Location: Vegetable Crops Research
Project Number: 5090-21000-069-15-I
Project Type: Interagency Reimbursable Agreement
Start Date: Sep 1, 2016
End Date: Aug 31, 2020
1. To discover and characterize previously unknown genes in the broad range of diverse genetic stocks and germplasm to improve carrot disease and pest resistance; to better tolerate environmental stress such as heat and drought; to increase carrot productivity, processing and postharvest quality and yield; and to improve carrot flavor and nutritional value. 2. To develop genomic tools and expand the database for breeders to track the genes underlying important traits so that the understanding of the genomics of carrot can be applied to practical breeding programs; and to make this information and these tools readily available. 3. To initiate the development of germplasm and breeding stocks with new and/or improved production, processing, and consumer quality traits. 4. To perform research on carrot nutrient bioavailability and stability. 5. To inform carrot stakeholders and seek their feedback regarding research results and germplasm resulting from this project. 6. To train students and educate the public about carrots, agriculture, and food.

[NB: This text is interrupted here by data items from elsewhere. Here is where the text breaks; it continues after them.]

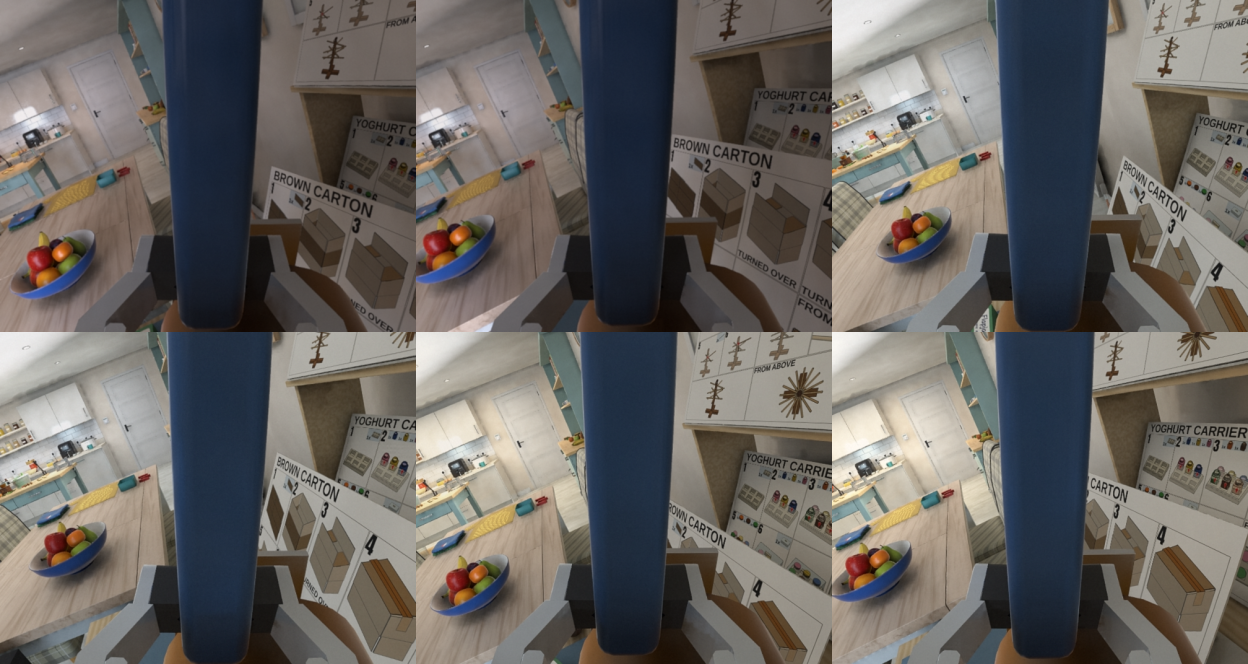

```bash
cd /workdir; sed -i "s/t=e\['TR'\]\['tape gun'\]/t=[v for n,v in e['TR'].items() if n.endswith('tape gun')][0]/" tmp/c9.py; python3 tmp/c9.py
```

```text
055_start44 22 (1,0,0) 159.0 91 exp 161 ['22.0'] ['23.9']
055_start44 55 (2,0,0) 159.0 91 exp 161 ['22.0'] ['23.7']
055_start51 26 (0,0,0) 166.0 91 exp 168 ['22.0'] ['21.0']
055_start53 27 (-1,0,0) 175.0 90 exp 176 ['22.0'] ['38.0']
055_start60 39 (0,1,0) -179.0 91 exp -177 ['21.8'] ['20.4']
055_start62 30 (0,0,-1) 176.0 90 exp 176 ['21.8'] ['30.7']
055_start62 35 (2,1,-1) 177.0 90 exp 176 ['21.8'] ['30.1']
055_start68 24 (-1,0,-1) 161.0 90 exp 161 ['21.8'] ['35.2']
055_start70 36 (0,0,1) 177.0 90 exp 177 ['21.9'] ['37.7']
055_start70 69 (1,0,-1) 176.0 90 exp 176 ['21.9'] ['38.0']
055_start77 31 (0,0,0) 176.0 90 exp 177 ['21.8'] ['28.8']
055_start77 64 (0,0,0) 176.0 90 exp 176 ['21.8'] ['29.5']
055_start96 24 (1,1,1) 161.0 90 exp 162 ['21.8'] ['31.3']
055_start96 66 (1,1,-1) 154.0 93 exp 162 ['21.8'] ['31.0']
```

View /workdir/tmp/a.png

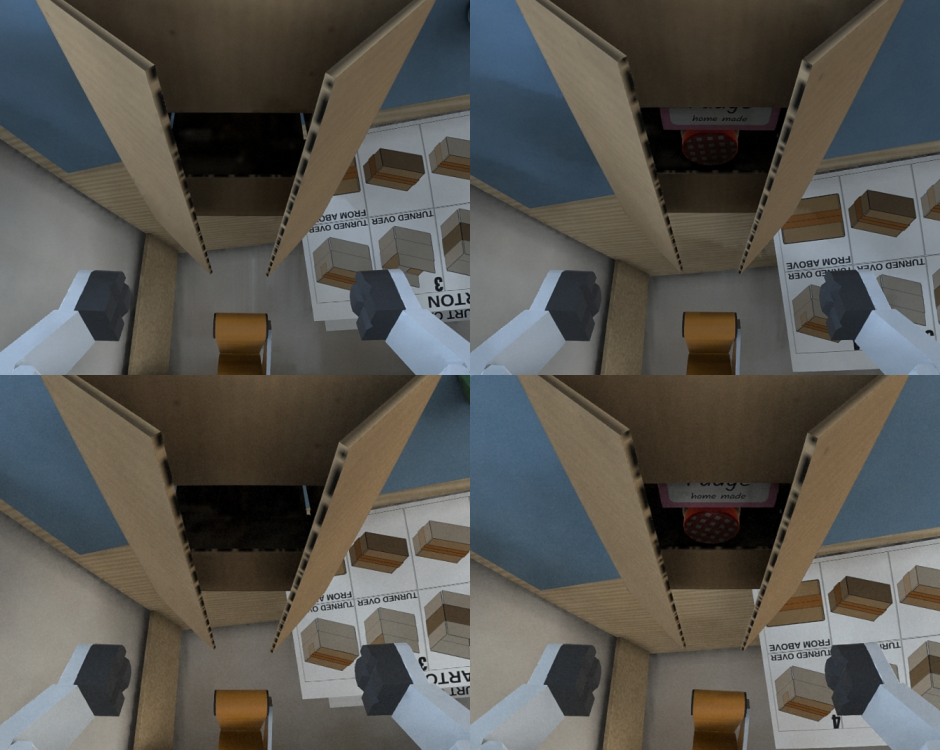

a) Grow and evaluate recombinant inbred lines (RILs) and segregating populations, phenotype (using methods we have established), apply genotyping protocols we already use to map quantitative trait loci (QTLs), identify candidate genes, and initiate selection. b) Grow and evaluate germplasm accessions, phenotype (using methods we have established), apply genotyping protocols we use to map quantitative trait loci (QTLs), identify candidate genes, and initiate selection. c) Grow carrot germplasm in cooperating growers’ fields, evaluate traits, and gather grower comments/feedback on the lines for selection of desired traits. d) Evaluate carrot flavor (harshness, sweetness, texture) and appearance in trained consumer panels using methods we have established. e) Evaluate high and low carotenoid and/or anthocyanin bioavailability in carrot lines using humans and gerbils with methods we have established. f) Evaluate optimal economic investment in a research model for traits evaluated.